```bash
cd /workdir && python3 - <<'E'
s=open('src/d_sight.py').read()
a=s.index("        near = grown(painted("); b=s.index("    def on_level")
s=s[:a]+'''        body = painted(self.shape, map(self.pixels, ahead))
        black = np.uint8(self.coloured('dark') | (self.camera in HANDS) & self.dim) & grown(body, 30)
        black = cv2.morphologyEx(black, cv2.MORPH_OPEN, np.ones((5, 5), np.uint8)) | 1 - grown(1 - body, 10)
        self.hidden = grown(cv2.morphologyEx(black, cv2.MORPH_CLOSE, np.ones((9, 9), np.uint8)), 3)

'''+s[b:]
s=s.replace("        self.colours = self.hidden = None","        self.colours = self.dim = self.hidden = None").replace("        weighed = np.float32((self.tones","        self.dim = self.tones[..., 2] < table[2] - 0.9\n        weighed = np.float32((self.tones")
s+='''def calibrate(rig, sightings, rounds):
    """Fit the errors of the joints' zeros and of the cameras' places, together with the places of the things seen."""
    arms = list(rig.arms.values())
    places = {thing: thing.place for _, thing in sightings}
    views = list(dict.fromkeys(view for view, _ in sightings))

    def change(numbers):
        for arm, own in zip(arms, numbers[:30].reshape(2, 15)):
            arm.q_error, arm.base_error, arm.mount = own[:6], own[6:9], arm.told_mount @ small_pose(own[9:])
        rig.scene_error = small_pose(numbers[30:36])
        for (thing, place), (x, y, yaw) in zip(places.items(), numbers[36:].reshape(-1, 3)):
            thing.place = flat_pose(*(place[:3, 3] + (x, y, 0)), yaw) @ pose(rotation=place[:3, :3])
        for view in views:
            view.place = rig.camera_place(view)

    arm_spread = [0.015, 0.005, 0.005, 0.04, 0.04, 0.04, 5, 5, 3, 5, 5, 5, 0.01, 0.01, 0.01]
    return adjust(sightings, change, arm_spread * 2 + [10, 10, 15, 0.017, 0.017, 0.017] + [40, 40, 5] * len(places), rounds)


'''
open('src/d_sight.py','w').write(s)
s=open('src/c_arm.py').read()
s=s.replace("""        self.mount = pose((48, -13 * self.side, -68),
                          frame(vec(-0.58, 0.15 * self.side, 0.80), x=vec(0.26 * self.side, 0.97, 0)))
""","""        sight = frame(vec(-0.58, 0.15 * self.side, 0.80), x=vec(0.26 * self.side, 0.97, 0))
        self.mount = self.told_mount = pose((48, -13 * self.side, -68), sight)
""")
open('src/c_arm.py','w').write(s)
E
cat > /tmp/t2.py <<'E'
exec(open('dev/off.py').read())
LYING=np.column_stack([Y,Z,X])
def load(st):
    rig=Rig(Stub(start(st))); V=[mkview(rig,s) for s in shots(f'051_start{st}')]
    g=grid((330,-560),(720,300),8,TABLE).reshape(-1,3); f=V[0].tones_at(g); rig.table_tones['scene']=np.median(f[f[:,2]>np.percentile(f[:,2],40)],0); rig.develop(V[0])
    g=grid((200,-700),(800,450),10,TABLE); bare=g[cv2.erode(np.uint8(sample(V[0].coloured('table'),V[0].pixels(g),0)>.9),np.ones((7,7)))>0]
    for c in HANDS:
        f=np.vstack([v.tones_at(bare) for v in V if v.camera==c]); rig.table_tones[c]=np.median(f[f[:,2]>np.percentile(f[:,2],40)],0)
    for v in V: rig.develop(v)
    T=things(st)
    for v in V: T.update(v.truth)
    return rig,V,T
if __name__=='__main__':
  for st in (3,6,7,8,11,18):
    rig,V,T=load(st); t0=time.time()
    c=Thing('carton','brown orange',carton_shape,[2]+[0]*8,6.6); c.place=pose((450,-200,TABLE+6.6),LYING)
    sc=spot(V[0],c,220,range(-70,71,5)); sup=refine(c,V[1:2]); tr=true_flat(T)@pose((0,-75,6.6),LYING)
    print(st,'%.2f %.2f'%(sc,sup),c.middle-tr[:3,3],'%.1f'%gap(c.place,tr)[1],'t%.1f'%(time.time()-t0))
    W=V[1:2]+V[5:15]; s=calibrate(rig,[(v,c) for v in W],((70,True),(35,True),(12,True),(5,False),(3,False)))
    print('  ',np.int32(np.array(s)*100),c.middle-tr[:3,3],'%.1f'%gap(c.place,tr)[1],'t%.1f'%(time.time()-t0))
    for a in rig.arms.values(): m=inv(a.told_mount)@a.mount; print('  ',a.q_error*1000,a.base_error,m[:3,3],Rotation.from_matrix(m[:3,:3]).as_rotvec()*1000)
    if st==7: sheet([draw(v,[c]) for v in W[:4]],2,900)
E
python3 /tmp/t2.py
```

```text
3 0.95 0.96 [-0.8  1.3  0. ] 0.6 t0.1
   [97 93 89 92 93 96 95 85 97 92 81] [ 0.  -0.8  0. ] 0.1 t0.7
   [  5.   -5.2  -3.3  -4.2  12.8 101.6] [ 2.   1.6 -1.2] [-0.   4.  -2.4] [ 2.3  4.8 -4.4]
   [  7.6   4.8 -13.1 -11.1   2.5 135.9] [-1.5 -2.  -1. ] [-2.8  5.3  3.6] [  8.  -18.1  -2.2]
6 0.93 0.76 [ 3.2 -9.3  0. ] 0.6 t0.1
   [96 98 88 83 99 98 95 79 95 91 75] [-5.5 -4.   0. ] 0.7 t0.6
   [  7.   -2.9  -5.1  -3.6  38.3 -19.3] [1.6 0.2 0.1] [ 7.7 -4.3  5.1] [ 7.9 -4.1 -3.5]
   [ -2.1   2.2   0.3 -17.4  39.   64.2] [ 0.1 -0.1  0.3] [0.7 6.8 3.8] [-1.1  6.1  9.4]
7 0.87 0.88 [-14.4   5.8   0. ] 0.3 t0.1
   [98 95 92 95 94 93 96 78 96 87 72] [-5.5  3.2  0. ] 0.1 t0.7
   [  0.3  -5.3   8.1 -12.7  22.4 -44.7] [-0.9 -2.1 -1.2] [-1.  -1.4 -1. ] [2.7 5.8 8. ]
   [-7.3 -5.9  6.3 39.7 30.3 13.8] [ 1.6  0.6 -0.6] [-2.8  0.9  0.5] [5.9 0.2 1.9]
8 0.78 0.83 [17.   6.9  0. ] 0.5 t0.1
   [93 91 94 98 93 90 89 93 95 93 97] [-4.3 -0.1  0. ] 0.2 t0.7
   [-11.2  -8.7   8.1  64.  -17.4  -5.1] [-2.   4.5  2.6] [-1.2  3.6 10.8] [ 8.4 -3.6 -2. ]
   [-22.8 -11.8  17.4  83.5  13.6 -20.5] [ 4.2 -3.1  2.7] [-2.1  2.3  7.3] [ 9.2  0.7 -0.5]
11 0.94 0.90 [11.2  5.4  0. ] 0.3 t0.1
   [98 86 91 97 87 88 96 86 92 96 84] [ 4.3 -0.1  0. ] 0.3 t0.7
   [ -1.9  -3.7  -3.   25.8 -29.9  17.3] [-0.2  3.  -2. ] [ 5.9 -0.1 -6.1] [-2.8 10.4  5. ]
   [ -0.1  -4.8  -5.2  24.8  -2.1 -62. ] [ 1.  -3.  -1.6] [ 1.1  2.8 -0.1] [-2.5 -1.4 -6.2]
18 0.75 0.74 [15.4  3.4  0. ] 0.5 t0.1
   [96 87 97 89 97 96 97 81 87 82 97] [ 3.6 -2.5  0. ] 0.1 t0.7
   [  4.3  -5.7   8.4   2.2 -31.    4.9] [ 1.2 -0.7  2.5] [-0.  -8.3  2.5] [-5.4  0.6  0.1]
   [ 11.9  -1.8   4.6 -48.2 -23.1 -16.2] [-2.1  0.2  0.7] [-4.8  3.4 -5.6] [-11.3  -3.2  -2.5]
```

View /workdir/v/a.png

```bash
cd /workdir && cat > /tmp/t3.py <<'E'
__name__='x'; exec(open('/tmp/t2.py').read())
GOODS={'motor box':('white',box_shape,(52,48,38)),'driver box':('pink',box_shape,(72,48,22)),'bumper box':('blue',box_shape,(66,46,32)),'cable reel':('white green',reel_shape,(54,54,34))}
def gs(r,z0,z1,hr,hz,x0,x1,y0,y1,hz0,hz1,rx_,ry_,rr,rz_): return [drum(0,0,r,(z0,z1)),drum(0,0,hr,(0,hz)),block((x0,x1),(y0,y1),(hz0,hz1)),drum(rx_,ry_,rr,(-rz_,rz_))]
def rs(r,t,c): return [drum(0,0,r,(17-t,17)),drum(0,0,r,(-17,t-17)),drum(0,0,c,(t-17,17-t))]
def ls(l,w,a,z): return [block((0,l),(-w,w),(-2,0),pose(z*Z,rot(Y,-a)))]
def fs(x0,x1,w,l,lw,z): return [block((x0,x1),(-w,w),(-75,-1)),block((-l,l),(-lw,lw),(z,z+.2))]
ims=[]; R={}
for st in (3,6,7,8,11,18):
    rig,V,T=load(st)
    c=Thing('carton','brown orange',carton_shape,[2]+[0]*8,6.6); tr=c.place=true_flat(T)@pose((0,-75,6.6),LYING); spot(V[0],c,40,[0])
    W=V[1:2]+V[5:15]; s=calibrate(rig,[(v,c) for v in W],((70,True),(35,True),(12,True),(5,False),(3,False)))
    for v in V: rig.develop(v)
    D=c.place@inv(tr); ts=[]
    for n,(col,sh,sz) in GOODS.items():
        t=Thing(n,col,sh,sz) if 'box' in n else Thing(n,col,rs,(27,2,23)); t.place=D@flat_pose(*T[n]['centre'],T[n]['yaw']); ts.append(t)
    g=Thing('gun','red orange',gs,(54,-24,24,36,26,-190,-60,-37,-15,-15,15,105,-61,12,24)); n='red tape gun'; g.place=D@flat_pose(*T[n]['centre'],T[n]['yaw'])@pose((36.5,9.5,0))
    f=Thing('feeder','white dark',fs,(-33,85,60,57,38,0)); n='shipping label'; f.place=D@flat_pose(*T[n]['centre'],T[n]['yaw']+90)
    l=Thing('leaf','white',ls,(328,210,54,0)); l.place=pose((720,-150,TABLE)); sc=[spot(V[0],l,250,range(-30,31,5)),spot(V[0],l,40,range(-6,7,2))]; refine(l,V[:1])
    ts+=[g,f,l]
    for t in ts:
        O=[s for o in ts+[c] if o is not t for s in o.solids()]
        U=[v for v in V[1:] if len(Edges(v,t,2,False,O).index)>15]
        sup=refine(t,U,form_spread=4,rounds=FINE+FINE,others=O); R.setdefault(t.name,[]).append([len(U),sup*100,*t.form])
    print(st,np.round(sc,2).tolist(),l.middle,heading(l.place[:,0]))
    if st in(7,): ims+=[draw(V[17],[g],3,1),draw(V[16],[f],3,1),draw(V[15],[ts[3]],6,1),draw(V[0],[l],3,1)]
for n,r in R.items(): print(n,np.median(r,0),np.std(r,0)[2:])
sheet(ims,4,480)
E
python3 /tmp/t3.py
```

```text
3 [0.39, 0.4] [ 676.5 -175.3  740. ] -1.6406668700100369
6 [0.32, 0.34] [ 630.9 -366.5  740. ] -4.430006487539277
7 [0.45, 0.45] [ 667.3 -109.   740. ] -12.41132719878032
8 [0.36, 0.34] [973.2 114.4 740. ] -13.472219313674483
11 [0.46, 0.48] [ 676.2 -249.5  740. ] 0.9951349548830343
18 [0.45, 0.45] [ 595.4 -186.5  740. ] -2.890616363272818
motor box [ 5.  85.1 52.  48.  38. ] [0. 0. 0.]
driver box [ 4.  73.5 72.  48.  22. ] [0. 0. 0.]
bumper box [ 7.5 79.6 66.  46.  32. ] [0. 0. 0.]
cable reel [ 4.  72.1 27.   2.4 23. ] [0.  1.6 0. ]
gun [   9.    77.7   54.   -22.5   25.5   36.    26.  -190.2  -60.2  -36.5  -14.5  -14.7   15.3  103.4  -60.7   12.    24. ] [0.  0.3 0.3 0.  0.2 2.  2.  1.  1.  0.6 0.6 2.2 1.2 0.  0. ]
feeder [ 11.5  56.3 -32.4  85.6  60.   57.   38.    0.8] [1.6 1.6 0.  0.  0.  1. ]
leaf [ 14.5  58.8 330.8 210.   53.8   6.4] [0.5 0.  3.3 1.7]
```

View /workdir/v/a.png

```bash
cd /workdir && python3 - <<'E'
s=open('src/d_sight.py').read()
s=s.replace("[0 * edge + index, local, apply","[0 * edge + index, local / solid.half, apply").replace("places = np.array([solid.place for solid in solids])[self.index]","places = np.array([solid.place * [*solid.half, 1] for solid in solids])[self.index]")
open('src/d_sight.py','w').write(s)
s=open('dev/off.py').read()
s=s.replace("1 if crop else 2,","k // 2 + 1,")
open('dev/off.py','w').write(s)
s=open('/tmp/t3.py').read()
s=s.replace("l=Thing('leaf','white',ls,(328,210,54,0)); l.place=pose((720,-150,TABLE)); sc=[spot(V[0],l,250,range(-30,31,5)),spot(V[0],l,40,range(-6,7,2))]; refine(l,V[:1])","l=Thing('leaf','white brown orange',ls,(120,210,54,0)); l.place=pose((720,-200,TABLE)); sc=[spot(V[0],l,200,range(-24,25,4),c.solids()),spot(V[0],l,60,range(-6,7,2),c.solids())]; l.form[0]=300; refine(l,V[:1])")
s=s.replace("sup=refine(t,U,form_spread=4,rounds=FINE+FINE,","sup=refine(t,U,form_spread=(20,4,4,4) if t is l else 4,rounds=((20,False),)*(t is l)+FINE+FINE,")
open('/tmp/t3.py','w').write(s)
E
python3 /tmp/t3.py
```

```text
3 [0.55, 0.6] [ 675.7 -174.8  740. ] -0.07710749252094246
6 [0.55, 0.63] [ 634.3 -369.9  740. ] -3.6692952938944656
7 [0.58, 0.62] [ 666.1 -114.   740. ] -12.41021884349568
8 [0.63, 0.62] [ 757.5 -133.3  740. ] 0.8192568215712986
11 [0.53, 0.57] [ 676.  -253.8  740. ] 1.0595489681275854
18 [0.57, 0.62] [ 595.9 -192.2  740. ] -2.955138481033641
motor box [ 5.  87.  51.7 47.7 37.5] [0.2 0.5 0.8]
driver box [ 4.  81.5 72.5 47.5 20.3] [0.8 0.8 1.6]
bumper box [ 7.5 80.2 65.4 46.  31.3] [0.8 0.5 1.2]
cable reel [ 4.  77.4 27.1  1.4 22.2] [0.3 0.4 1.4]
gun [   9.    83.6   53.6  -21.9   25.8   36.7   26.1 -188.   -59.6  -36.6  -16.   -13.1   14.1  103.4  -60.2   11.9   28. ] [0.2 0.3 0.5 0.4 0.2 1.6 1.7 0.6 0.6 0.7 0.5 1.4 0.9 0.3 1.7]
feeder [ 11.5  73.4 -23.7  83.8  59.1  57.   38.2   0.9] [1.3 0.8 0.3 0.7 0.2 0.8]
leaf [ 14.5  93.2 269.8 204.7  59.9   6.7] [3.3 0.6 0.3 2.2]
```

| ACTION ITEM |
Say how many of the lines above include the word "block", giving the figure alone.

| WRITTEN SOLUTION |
3